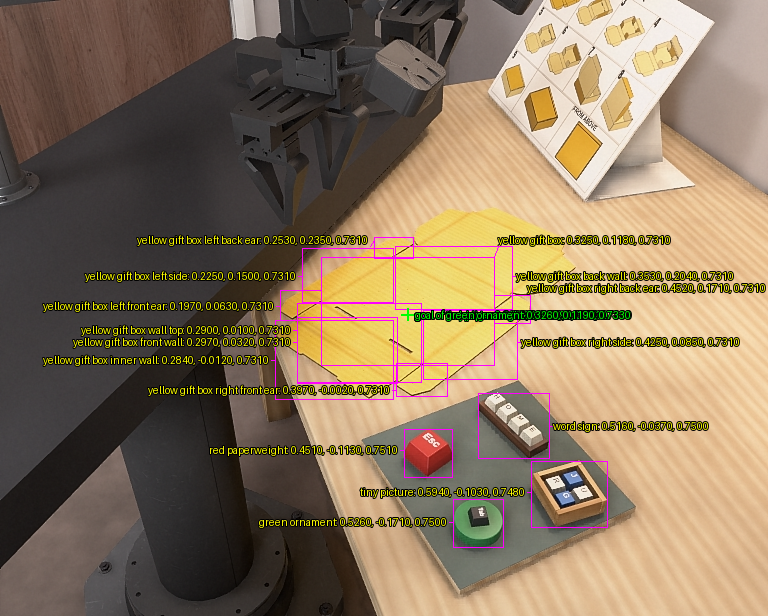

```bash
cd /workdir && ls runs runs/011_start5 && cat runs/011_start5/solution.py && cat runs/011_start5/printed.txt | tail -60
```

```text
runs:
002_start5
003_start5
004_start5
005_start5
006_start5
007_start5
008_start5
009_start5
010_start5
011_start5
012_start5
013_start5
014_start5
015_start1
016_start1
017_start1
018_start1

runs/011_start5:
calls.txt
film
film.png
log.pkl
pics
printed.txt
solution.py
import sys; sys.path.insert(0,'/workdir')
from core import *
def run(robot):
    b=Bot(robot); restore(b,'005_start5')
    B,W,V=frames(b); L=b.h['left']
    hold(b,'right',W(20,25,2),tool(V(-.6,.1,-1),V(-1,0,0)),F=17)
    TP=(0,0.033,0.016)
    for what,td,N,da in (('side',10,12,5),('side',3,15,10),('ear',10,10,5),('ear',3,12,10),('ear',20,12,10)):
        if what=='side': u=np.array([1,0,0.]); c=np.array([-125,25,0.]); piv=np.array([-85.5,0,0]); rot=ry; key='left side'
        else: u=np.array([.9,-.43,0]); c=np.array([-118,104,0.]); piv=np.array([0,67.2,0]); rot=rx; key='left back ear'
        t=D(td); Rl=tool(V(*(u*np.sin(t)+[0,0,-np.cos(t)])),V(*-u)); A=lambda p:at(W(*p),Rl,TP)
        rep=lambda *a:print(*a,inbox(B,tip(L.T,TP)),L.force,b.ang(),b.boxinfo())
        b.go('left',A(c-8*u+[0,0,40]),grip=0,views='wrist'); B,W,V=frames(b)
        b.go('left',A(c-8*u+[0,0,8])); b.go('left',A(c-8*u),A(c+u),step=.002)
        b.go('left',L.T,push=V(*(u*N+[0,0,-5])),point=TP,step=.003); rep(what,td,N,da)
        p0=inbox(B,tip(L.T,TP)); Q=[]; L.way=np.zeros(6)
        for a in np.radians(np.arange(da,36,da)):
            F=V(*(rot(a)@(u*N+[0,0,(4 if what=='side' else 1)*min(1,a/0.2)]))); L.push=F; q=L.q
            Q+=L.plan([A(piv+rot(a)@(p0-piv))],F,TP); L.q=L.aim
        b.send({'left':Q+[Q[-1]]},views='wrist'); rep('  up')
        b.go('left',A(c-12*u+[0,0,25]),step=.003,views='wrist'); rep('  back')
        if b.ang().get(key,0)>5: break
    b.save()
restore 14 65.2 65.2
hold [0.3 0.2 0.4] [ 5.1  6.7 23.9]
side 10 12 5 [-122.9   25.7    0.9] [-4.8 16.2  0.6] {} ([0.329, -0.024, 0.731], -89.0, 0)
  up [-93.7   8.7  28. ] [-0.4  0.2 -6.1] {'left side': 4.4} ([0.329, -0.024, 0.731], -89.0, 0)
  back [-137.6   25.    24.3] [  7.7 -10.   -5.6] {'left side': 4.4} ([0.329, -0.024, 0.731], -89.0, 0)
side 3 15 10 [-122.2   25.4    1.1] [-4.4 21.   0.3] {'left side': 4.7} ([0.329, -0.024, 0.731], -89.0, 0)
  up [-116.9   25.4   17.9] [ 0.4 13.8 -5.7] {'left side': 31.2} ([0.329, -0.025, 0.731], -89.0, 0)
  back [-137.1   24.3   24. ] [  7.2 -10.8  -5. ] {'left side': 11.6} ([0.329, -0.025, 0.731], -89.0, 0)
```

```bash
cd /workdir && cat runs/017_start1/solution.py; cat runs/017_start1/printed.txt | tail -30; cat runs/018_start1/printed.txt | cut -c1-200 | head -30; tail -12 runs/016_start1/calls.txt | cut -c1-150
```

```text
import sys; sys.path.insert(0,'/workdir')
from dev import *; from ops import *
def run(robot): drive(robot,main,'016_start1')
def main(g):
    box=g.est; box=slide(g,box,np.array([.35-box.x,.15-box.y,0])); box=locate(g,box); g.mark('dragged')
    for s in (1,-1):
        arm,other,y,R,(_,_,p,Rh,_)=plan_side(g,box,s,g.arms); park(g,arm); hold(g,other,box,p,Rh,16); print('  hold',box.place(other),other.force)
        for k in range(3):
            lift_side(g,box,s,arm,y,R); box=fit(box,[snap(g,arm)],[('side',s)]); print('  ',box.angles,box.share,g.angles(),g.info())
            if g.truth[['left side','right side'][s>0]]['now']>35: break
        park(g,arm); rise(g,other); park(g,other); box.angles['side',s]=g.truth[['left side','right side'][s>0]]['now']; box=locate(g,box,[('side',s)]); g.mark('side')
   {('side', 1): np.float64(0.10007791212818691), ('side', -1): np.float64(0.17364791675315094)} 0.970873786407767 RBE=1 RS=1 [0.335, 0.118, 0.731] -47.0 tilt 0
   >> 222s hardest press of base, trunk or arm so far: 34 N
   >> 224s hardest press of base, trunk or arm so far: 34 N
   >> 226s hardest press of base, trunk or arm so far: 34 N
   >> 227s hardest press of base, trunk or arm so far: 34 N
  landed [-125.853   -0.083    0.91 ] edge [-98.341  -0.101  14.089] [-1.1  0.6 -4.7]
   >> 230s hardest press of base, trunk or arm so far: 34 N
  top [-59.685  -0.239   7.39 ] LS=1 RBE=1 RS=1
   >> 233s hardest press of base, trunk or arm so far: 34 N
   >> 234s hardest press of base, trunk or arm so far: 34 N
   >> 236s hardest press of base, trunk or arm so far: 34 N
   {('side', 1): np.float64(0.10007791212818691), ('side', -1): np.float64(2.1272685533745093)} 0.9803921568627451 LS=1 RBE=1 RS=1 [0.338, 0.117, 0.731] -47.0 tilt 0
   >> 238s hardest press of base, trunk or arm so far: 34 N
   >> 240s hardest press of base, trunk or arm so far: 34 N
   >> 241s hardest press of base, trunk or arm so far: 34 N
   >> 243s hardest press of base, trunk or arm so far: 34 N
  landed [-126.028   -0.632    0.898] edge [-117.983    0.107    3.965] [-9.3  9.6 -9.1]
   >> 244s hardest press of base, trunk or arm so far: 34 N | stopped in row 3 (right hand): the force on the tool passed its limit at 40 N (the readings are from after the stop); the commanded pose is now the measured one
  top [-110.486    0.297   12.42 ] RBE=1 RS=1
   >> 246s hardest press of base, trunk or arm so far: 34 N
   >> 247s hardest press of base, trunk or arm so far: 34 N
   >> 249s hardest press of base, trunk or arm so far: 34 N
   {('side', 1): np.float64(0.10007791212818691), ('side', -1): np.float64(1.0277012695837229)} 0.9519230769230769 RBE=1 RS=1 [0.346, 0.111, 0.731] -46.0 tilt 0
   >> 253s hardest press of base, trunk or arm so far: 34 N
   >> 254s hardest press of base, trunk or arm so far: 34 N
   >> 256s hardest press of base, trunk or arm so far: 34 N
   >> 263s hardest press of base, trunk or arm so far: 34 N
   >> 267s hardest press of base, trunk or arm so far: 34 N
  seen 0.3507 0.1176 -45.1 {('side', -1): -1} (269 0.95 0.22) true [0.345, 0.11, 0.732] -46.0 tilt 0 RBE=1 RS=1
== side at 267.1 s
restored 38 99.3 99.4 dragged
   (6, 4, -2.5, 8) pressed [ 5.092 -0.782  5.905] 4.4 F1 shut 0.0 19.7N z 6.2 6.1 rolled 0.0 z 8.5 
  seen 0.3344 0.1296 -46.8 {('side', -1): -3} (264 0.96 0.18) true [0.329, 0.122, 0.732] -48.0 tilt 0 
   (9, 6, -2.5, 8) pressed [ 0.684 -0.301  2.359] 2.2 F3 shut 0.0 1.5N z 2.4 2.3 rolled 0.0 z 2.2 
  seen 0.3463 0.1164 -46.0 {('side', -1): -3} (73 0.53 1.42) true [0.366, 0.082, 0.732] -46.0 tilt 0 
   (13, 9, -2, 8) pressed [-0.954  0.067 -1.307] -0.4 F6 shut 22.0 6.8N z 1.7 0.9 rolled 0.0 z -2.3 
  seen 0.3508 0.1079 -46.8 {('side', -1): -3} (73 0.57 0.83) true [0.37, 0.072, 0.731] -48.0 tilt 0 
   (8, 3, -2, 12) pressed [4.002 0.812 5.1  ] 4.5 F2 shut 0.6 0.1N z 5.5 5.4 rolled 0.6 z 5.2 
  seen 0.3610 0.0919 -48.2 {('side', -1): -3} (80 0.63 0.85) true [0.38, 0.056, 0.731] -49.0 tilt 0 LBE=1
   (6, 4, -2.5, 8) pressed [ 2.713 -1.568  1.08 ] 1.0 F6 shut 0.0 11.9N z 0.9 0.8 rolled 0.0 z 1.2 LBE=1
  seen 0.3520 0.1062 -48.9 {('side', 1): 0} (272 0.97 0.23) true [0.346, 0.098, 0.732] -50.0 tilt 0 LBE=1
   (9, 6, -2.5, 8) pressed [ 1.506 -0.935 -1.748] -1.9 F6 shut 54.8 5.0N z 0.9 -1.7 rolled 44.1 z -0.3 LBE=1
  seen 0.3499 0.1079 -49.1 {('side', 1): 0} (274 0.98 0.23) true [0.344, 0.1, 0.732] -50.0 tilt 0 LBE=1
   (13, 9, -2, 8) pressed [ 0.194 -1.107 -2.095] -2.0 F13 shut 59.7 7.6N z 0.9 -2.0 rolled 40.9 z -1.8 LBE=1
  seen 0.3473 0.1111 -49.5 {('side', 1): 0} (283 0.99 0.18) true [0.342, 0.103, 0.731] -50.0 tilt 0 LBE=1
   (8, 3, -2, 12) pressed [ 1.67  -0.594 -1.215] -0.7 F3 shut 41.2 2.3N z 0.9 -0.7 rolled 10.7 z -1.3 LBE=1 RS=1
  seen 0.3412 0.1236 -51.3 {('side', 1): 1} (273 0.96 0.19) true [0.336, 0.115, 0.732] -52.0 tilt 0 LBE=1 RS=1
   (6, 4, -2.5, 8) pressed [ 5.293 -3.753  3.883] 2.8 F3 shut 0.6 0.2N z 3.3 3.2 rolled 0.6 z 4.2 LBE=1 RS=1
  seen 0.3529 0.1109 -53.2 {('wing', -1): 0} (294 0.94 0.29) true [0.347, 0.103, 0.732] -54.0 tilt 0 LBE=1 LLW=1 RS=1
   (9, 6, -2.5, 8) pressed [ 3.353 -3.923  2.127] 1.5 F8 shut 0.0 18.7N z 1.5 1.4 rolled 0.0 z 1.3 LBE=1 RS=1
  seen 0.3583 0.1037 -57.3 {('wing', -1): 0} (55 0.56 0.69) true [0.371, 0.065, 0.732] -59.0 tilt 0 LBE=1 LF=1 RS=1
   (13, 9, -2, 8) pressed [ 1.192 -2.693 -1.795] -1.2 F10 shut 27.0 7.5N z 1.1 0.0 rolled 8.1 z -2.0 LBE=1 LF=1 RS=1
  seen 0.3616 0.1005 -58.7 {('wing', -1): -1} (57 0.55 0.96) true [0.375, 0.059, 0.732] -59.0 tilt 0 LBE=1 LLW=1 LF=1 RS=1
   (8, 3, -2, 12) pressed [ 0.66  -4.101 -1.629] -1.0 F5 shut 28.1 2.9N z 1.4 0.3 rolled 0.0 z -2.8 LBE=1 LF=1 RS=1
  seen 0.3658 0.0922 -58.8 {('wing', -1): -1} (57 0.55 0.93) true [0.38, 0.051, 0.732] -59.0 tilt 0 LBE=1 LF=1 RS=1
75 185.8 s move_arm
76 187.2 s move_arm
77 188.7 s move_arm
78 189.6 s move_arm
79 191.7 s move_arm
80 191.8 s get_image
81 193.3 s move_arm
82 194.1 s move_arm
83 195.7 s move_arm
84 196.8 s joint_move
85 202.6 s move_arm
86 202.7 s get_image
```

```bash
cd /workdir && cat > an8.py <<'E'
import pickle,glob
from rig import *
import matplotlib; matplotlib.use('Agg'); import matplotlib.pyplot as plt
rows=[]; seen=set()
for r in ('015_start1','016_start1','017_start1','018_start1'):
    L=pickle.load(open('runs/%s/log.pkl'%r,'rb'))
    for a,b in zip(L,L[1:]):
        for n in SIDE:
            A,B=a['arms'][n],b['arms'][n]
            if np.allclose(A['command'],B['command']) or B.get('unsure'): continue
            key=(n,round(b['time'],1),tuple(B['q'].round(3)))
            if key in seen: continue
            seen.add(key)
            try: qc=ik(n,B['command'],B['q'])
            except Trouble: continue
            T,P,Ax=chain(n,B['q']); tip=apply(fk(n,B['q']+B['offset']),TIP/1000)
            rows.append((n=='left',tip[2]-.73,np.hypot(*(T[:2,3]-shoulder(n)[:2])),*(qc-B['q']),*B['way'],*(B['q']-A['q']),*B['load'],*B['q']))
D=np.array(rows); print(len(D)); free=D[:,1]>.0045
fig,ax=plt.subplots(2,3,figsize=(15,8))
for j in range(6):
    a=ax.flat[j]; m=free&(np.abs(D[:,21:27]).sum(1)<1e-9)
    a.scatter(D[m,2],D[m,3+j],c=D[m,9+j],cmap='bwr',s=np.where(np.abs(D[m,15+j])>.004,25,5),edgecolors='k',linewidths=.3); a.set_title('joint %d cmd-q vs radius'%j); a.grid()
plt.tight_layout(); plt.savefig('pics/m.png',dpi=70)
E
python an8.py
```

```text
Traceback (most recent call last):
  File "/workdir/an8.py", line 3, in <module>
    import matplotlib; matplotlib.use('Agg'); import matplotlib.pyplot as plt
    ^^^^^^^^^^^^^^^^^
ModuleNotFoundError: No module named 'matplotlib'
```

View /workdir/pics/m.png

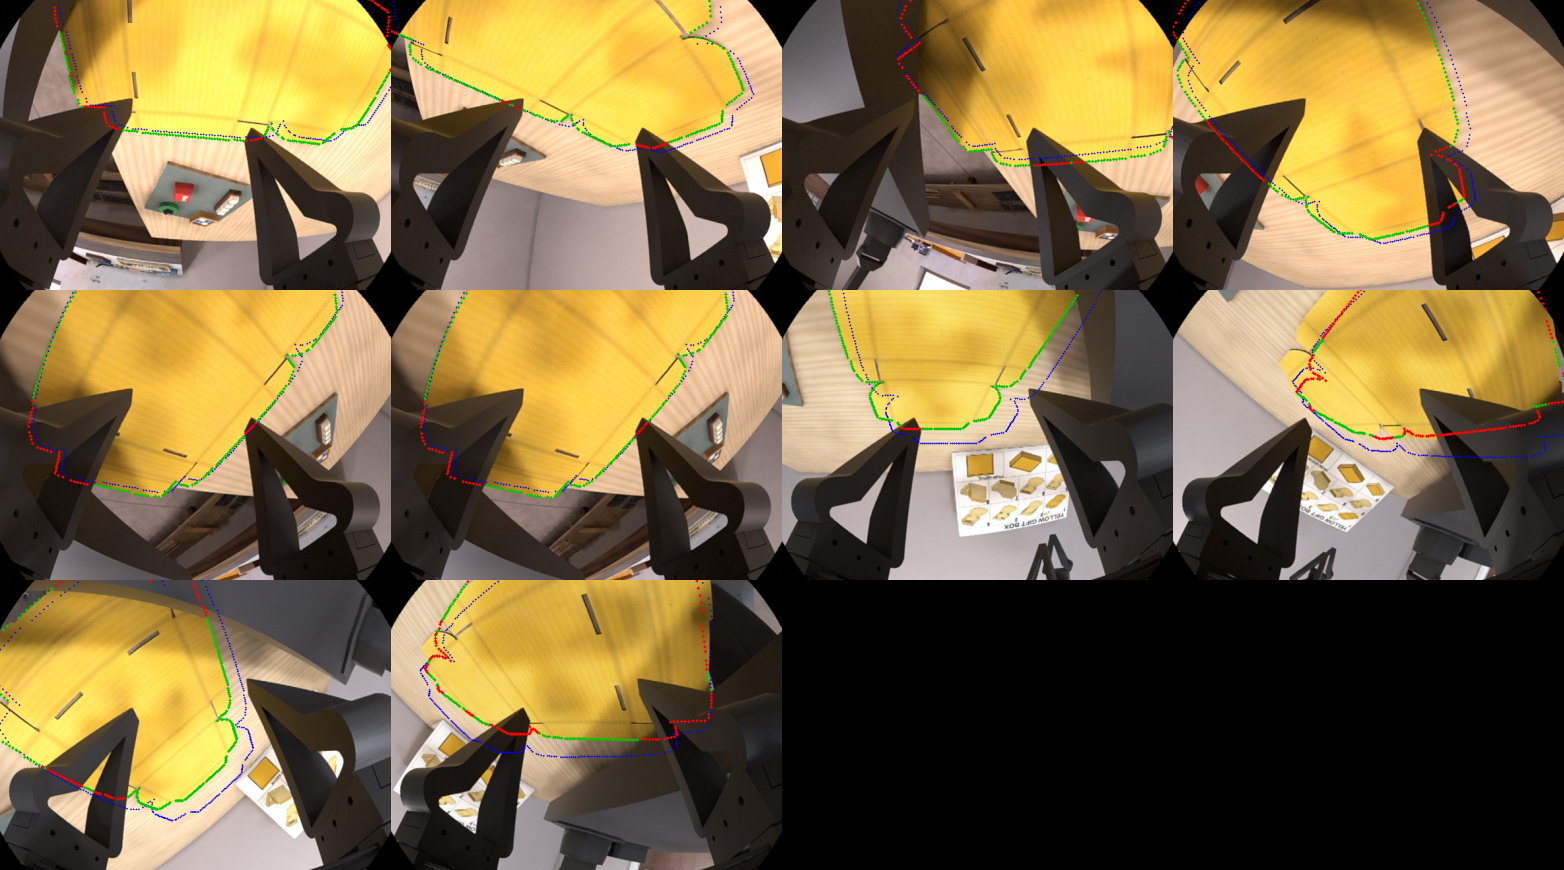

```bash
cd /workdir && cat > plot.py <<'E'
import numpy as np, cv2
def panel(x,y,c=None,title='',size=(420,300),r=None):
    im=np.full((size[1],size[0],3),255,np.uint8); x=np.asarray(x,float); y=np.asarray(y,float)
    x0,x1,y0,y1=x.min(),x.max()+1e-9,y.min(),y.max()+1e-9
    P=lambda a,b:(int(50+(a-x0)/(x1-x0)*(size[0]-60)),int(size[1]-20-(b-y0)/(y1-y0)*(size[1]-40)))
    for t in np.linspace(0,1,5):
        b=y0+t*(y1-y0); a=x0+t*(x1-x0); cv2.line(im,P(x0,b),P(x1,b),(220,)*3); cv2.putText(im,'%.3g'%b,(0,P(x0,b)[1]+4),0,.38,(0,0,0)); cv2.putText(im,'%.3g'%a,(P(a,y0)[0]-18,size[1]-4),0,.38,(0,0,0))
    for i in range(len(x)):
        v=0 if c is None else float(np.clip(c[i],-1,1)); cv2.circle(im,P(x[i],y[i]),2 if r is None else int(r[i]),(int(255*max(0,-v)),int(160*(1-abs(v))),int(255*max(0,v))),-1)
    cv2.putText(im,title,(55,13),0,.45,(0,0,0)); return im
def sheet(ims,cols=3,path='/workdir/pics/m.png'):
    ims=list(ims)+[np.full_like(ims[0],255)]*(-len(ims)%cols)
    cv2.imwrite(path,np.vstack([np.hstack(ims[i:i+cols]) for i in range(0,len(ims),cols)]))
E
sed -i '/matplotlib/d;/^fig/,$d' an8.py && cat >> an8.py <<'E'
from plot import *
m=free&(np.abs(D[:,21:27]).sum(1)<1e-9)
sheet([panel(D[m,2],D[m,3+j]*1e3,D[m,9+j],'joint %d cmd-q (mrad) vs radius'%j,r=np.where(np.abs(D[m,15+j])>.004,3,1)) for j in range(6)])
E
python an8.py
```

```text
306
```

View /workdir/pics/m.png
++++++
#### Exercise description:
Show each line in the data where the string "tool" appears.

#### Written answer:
    hold(b,'right',W(20,25,2),tool(V(-.6,.1,-1),V(-1,0,0)),F=17)
        t=D(td); Rl=tool(V(*(u*np.sin(t)+[0,0,-np.cos(t)])),V(*-u)); A=lambda p:at(W(*p),Rl,TP)
   >> 244s hardest press of base, trunk or arm so far: 34 N | stopped in row 3 (right hand): the force on the tool passed its limit at 40 N (the readings are from after the stop); the commanded pose is now the measured one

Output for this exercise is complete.